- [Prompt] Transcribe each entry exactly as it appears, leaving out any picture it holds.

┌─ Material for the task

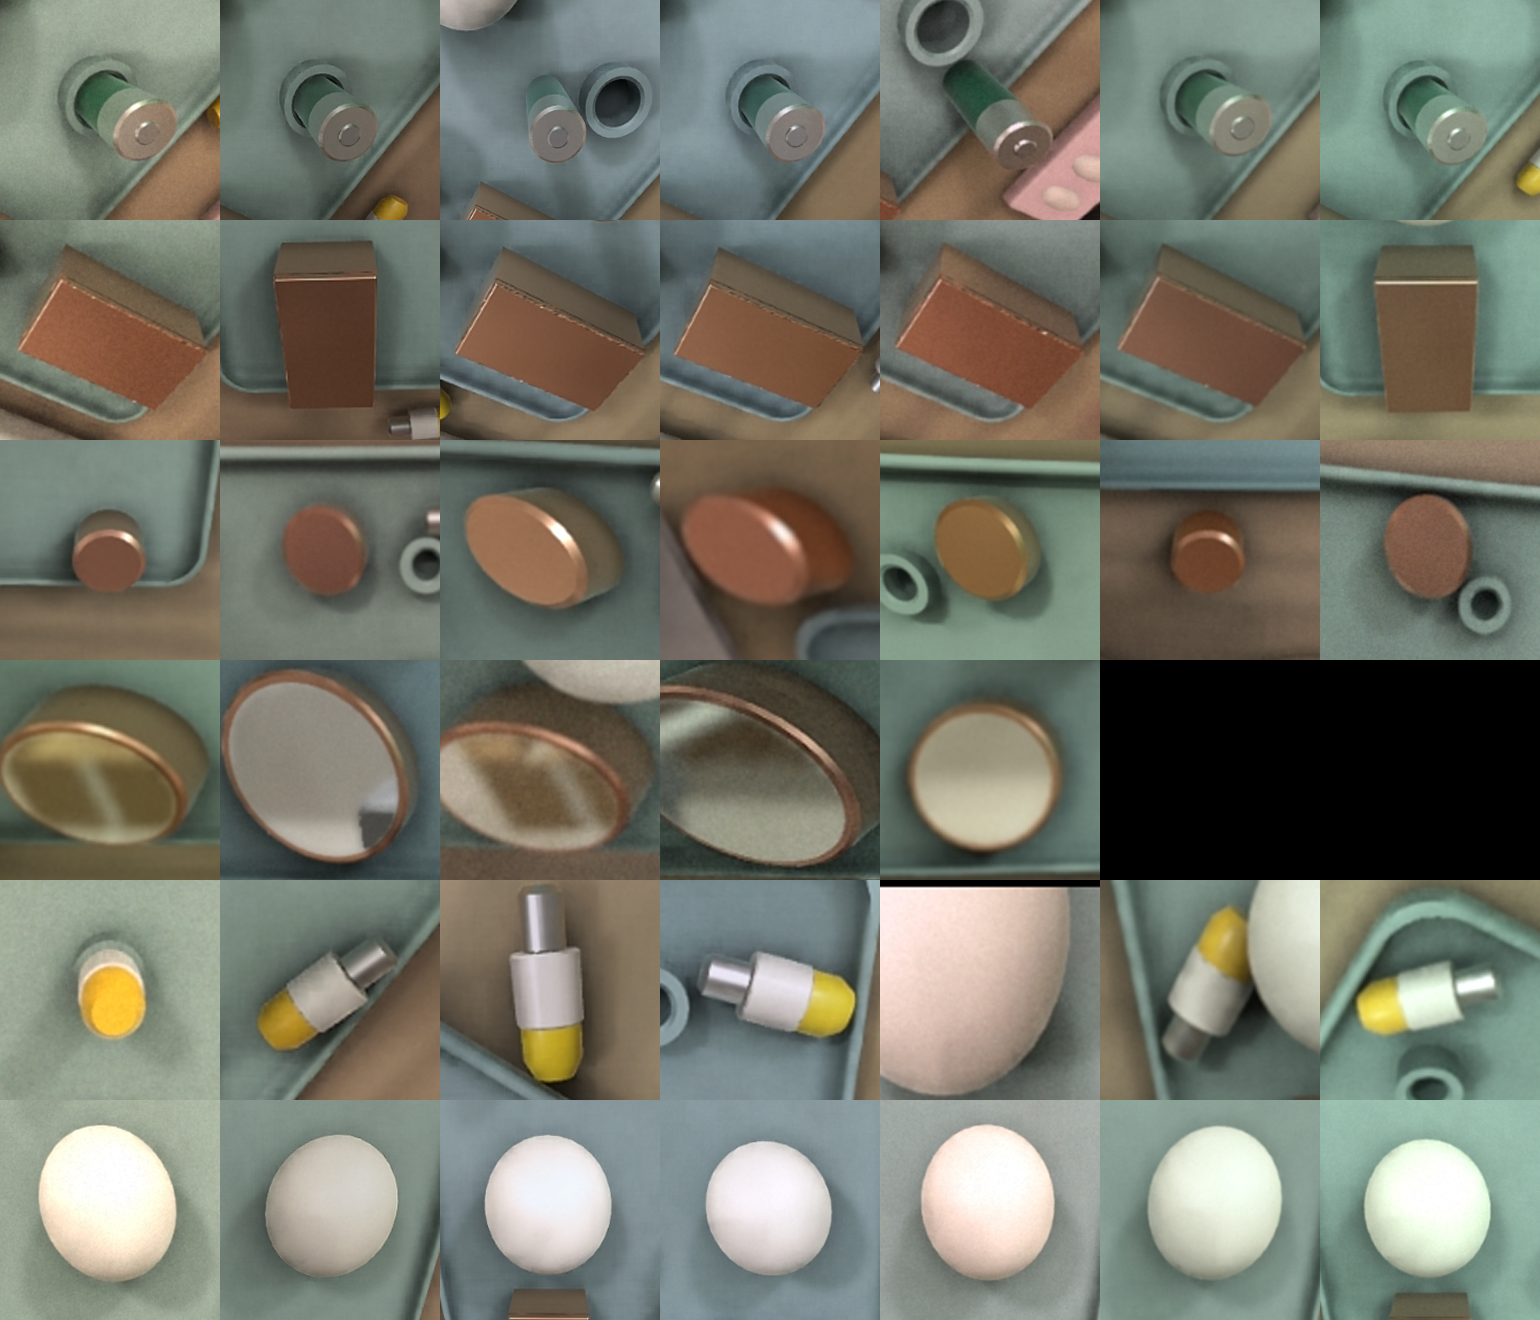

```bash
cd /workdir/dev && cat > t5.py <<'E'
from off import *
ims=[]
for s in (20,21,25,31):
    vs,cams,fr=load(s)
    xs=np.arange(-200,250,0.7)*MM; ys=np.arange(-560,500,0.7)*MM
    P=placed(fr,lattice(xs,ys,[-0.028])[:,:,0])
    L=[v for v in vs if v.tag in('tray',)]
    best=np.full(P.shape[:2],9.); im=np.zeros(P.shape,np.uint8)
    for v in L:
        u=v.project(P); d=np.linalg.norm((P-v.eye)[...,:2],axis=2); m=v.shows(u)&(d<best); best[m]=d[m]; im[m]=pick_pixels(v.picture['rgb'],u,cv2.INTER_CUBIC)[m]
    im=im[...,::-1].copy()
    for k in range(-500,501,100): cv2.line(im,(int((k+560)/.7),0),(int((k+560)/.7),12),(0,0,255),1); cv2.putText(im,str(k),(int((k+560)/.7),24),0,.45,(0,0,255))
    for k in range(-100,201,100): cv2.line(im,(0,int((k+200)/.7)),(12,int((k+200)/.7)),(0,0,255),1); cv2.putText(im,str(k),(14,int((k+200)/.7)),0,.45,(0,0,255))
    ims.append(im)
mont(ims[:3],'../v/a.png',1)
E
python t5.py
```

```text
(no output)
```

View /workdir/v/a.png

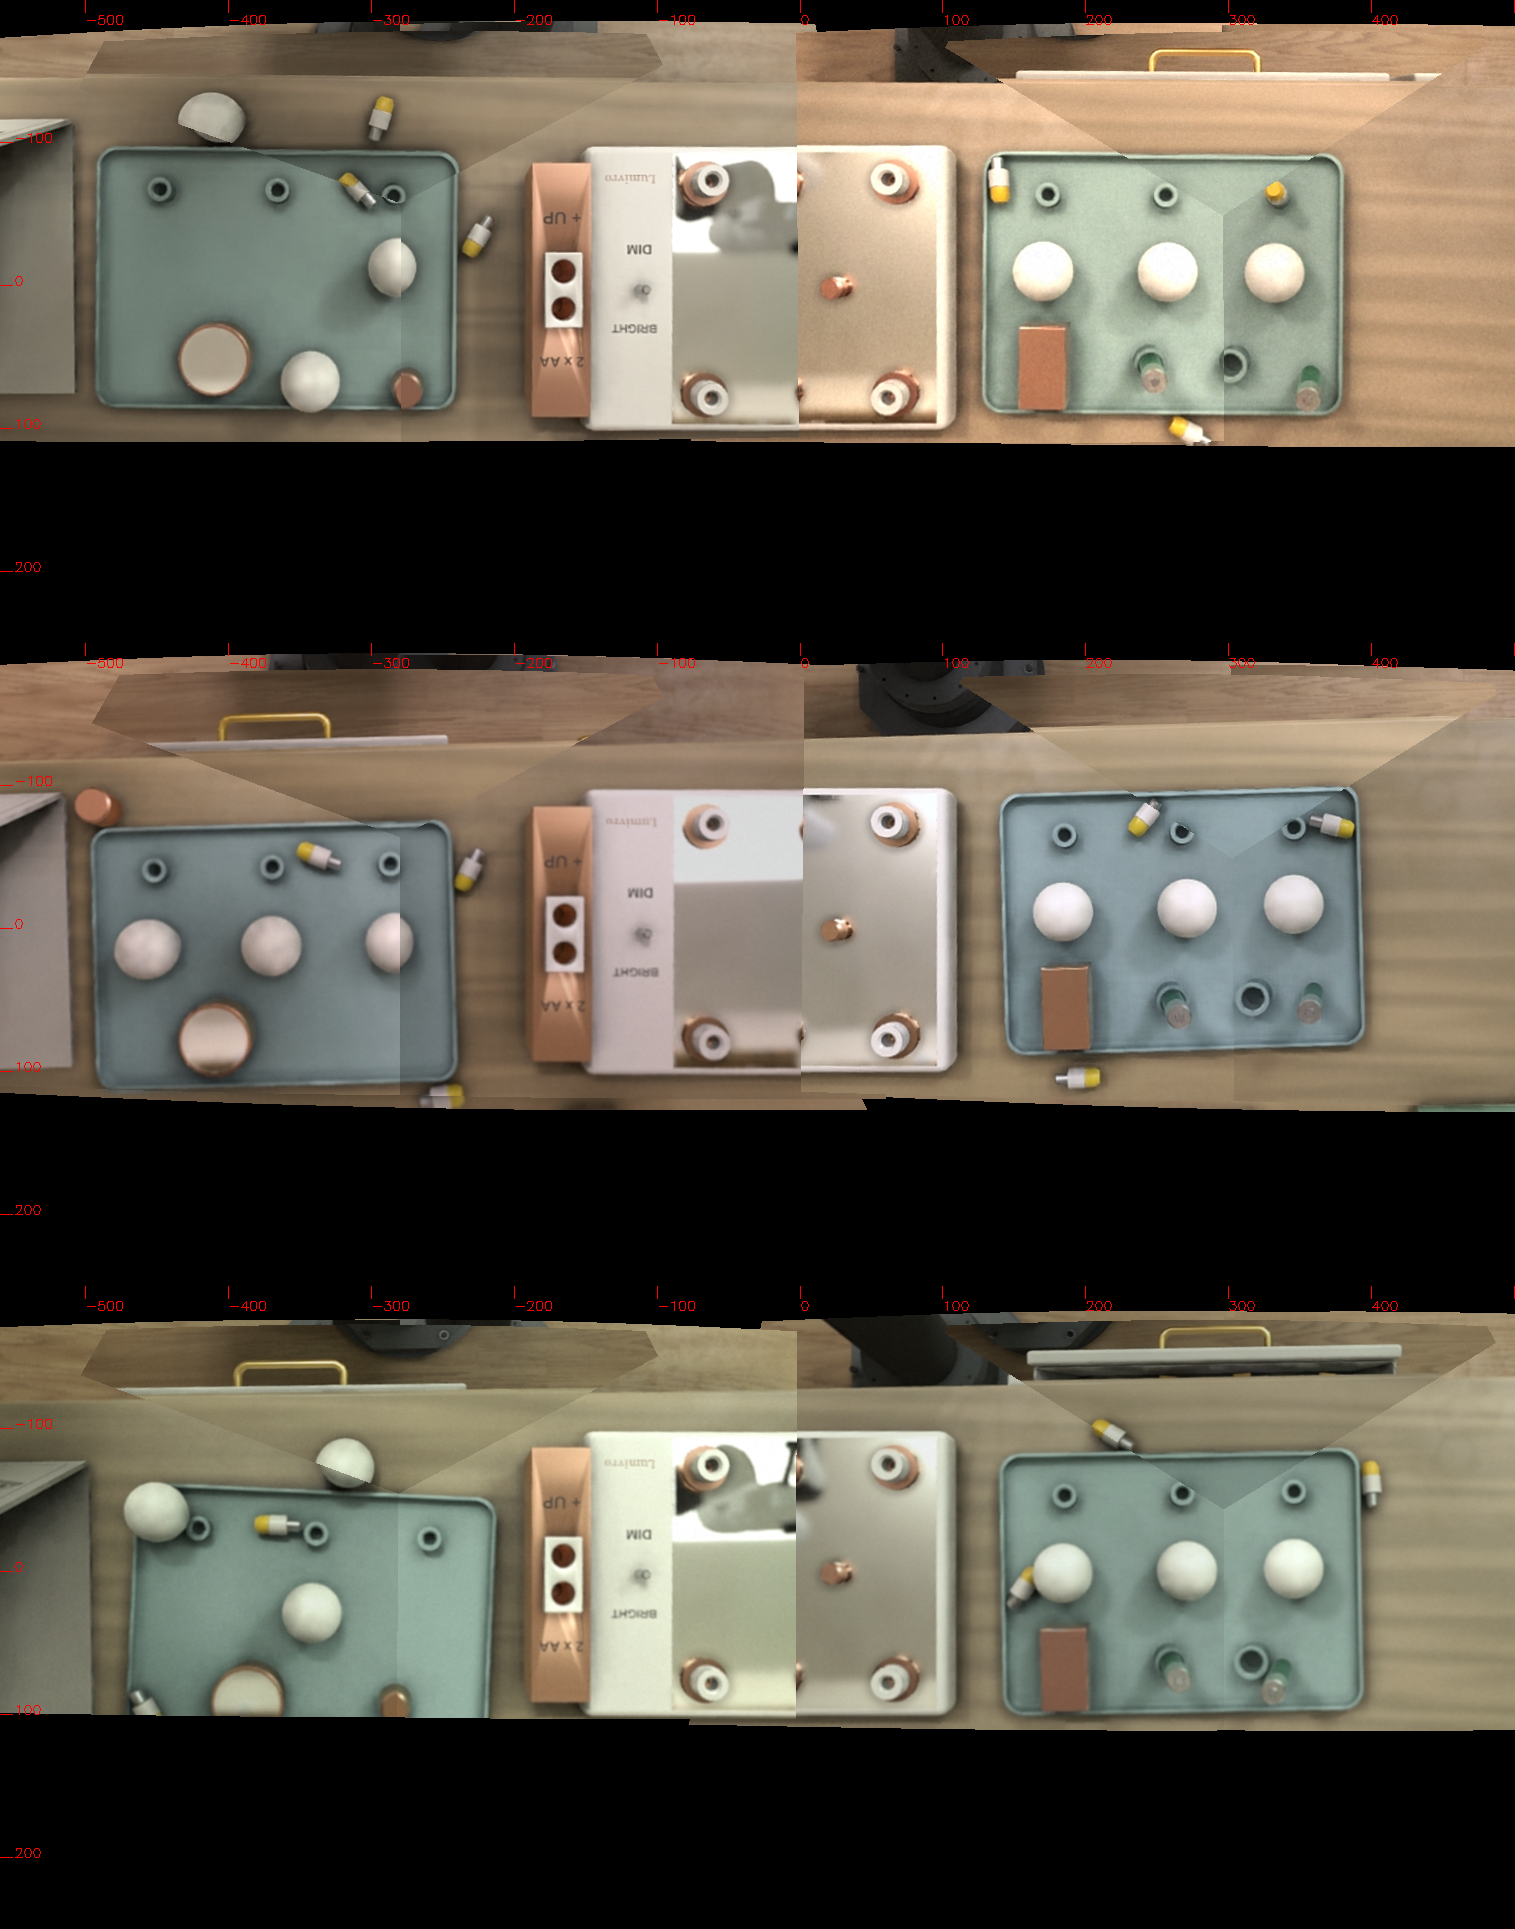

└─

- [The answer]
```bash
cd /workdir/dev && cat > t5.py <<'E'
from off import *
ims=[]
for s in (20,21,25,31):
    vs,cams,fr=load(s)
    xs=np.arange(-200,250,0.7)*MM; ys=np.arange(-560,500,0.7)*MM
    P=placed(fr,lattice(xs,ys,[-0.028])[:,:,0])
    L=[v for v in vs if v.tag in('tray',)]
    best=np.full(P.shape[:2],9.); im=np.zeros(P.shape,np.uint8)
    for v in L:
        u=v.project(P); d=np.linalg.norm((P-v.eye)[...,:2],axis=2); m=v.shows(u)&(d<best); best[m]=d[m]; im[m]=pick_pixels(v.picture['rgb'],u,cv2.INTER_CUBIC)[m]
    im=im[...,::-1].copy()
    for k in range(-500,501,100): cv2.line(im,(int((k+560)/.7),0),(int((k+560)/.7),12),(0,0,255),1); cv2.putText(im,str(k),(int((k+560)/.7),24),0,.45,(0,0,255))
    for k in range(-100,201,100): cv2.line(im,(0,int((k+200)/.7)),(12,int((k+200)/.7)),(0,0,255),1); cv2.putText(im,str(k),(14,int((k+200)/.7)),0,.45,(0,0,255))
    ims.append(im)
mont(ims[:3],'../v/a.png',1)
E
python t5.py
```

```text
(no output)
```

View /workdir/v/a.png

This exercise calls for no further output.